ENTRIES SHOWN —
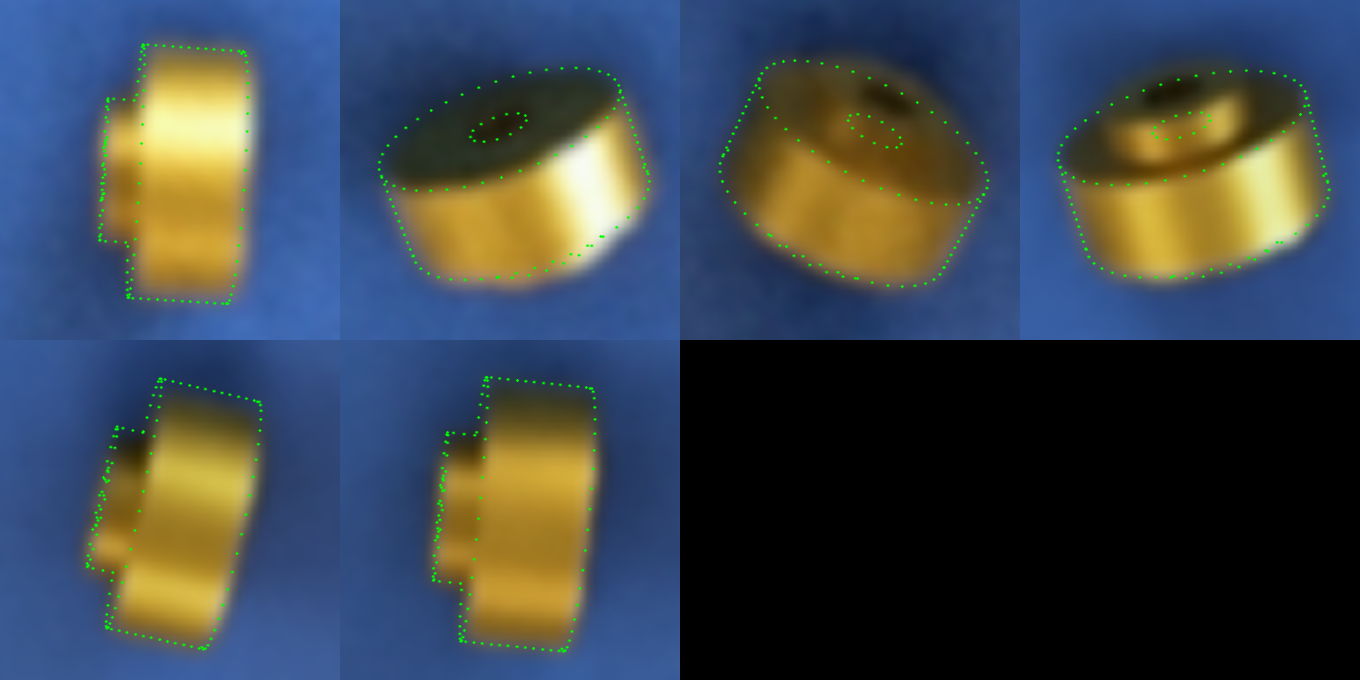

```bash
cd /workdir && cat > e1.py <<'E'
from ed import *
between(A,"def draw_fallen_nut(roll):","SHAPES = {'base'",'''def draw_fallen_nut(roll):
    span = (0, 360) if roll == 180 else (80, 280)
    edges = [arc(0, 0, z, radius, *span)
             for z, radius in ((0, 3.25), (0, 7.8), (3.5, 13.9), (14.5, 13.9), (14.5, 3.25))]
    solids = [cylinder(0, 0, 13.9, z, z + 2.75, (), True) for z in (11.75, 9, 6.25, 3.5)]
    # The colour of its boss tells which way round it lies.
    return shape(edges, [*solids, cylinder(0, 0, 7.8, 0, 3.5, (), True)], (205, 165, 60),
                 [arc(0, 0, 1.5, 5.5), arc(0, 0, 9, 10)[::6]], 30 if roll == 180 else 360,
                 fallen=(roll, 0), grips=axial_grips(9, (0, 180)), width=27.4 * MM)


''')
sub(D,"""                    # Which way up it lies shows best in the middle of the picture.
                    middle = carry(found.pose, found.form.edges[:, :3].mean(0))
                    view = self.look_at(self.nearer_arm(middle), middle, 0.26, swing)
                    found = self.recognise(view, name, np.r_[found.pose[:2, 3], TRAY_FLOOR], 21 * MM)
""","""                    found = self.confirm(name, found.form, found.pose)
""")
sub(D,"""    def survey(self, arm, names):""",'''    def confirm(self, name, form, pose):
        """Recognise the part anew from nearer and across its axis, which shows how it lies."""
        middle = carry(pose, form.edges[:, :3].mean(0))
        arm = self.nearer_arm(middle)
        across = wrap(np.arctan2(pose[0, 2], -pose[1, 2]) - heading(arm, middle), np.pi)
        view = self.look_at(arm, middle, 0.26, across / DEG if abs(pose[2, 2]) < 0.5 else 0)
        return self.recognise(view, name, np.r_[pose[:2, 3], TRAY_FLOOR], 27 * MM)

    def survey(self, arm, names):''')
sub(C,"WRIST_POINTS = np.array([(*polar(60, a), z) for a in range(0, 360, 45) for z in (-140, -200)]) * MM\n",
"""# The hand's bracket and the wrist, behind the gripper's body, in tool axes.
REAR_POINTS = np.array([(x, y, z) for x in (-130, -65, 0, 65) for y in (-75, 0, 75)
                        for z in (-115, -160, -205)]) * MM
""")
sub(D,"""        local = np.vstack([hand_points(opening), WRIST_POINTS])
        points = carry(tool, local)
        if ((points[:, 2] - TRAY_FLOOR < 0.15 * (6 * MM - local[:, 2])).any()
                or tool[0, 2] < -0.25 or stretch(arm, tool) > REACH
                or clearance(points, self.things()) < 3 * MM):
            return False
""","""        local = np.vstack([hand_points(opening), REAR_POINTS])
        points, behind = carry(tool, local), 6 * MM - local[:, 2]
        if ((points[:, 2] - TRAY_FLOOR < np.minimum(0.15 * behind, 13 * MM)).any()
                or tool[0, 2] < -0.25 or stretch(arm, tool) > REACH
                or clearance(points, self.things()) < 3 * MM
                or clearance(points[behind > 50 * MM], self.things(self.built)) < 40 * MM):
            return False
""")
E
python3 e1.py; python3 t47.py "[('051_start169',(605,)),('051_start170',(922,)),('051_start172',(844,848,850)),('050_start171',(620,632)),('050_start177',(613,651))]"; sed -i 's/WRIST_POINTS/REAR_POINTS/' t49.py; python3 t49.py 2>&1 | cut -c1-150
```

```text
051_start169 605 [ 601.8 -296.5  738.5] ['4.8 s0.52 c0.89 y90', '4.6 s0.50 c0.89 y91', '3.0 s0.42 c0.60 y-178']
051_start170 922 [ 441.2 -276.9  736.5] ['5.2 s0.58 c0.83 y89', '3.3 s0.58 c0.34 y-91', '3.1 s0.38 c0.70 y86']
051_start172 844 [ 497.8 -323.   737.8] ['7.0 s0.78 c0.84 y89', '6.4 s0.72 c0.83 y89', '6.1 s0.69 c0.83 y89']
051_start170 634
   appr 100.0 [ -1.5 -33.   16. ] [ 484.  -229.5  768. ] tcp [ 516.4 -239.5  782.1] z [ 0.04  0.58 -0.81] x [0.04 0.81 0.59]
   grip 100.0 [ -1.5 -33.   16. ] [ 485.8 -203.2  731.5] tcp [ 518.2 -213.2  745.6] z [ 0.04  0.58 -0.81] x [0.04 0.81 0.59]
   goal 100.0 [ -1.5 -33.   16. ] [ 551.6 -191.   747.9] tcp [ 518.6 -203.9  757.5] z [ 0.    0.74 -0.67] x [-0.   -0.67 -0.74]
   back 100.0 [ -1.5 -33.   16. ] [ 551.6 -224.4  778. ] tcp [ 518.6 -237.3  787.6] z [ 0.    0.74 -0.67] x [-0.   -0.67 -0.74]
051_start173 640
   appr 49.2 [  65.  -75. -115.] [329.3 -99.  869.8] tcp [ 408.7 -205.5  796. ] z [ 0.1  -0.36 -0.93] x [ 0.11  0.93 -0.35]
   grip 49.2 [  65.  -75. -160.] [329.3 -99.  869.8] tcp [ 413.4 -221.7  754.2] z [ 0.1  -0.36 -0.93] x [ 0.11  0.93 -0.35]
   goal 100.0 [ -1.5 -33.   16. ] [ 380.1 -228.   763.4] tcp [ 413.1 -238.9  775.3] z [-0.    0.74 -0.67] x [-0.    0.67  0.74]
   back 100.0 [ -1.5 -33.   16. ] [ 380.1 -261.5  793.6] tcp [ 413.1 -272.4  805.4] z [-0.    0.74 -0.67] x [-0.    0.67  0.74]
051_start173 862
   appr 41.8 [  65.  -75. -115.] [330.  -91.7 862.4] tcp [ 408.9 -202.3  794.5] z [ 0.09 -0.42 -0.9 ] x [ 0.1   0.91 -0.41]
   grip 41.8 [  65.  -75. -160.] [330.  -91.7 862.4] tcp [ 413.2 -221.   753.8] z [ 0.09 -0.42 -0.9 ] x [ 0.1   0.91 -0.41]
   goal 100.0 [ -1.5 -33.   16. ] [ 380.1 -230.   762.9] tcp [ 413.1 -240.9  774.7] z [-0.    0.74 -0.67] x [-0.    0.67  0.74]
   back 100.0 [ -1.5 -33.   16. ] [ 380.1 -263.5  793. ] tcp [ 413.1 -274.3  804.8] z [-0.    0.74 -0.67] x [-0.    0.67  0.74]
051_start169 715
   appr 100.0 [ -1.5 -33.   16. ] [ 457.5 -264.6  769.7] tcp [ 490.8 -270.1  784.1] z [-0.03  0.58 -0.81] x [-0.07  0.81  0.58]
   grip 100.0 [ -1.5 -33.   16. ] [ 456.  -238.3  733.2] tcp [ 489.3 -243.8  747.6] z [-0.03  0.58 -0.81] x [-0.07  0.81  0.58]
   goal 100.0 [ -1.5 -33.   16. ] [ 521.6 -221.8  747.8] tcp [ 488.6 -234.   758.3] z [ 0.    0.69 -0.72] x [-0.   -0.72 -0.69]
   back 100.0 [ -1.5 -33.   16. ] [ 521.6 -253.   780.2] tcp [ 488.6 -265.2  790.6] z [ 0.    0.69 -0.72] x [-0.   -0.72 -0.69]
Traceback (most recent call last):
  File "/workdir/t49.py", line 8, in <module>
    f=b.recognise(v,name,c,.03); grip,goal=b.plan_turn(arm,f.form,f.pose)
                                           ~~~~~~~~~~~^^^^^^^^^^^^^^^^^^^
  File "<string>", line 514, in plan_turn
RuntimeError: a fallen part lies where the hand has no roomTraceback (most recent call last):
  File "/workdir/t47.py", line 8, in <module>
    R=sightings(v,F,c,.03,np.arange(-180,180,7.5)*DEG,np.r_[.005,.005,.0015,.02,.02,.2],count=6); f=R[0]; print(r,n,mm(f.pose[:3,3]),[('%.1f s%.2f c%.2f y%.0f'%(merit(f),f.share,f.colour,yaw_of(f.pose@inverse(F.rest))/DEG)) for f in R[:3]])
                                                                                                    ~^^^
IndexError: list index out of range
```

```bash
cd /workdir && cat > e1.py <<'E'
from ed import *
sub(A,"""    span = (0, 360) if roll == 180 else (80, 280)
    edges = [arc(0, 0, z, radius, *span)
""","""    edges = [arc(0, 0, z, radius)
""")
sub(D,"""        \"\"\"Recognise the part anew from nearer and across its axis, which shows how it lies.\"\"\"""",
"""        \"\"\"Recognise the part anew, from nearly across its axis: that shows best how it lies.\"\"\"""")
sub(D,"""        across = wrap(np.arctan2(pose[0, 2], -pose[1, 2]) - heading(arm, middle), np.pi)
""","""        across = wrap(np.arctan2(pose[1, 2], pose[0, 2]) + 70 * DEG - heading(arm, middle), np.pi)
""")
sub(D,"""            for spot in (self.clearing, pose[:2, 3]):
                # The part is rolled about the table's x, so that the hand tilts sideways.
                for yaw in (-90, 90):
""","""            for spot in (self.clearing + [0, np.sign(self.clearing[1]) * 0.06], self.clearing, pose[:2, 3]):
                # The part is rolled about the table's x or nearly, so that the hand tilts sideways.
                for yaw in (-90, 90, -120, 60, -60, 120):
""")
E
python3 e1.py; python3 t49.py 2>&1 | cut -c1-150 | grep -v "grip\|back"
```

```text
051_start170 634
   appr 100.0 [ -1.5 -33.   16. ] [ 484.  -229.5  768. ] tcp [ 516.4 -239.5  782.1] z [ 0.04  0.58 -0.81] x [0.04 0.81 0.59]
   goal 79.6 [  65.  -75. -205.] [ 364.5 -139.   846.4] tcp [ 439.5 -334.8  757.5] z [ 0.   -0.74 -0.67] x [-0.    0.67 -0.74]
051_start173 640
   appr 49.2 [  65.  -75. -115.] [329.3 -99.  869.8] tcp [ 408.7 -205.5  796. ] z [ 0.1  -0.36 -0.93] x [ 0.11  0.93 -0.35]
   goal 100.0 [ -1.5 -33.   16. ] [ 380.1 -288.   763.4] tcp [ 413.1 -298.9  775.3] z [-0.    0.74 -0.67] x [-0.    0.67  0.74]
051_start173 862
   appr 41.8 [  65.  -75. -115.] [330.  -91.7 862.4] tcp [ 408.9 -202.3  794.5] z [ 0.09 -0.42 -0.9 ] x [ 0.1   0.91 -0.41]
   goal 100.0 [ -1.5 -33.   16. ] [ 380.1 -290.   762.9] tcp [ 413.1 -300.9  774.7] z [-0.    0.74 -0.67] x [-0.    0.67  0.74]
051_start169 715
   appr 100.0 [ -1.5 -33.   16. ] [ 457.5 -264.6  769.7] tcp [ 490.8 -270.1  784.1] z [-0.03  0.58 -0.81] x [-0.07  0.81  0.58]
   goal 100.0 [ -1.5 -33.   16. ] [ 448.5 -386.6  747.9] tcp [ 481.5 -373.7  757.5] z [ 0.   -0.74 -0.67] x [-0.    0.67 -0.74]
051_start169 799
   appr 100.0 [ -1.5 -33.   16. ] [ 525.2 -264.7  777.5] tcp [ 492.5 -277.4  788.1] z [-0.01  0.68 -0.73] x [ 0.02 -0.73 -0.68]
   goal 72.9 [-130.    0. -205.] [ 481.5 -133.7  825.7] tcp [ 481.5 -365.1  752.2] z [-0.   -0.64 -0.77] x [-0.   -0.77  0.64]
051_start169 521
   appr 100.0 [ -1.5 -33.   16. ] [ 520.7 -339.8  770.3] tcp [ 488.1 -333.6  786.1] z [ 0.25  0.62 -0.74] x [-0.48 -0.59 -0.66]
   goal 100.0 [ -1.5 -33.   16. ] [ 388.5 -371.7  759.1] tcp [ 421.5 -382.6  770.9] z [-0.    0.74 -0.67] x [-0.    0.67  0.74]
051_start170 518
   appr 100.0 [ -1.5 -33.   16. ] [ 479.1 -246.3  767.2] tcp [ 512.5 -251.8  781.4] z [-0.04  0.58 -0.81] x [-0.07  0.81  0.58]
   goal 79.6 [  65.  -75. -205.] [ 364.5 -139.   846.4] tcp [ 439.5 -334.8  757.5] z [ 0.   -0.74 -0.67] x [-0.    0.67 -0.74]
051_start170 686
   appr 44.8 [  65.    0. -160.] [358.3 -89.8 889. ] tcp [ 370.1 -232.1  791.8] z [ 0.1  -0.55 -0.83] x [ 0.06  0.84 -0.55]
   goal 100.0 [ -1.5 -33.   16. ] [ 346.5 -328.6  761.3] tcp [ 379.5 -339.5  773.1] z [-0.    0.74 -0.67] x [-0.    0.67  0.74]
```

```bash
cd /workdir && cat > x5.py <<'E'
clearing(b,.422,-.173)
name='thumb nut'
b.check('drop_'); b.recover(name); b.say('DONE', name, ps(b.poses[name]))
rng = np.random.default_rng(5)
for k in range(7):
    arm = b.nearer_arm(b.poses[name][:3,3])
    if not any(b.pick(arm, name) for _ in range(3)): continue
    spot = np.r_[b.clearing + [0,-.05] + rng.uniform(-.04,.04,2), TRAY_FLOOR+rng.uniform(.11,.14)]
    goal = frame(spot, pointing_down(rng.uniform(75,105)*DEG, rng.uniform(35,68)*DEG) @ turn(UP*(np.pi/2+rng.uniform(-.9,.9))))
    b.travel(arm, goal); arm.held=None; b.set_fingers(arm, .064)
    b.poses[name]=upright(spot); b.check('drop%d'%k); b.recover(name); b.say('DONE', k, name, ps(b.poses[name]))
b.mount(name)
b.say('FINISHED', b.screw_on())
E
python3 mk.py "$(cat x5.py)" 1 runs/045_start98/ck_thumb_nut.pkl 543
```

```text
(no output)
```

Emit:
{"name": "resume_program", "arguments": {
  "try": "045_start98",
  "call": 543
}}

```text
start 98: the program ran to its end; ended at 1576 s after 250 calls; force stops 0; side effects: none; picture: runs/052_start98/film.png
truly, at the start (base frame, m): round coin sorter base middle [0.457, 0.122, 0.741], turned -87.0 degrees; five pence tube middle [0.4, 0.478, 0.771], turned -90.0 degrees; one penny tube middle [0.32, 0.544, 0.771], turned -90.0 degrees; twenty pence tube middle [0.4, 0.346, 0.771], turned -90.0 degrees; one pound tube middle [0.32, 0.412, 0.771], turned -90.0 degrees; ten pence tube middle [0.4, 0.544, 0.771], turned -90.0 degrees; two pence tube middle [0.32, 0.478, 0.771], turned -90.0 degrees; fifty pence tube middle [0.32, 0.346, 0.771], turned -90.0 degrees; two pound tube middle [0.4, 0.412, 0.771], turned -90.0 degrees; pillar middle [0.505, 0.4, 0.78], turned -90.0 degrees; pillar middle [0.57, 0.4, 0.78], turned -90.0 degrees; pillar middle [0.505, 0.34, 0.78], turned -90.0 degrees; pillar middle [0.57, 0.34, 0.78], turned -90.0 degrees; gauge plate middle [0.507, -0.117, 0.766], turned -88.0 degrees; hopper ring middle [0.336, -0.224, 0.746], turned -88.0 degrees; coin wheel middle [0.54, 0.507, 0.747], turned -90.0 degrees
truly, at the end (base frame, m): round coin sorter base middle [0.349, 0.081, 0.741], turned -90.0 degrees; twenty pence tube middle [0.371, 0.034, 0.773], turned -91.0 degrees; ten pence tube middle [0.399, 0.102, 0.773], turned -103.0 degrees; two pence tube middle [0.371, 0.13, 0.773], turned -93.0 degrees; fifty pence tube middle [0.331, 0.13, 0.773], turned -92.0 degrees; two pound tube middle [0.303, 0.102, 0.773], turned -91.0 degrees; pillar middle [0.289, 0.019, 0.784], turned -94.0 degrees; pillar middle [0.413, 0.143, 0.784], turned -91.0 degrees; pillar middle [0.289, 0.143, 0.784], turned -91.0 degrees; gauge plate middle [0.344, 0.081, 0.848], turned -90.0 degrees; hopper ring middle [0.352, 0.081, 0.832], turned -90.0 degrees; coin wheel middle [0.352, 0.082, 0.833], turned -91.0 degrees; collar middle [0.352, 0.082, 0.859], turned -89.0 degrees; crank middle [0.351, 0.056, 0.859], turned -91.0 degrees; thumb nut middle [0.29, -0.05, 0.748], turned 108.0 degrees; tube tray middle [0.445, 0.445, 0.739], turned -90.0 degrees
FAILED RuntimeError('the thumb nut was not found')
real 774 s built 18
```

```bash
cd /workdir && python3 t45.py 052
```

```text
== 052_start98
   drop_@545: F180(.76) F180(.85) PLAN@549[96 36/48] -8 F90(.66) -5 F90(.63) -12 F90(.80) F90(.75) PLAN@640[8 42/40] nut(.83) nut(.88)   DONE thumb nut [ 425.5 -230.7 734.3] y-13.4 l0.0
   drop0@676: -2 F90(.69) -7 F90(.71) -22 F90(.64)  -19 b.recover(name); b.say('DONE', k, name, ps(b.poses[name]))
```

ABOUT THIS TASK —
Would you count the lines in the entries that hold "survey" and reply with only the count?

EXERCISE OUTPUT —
2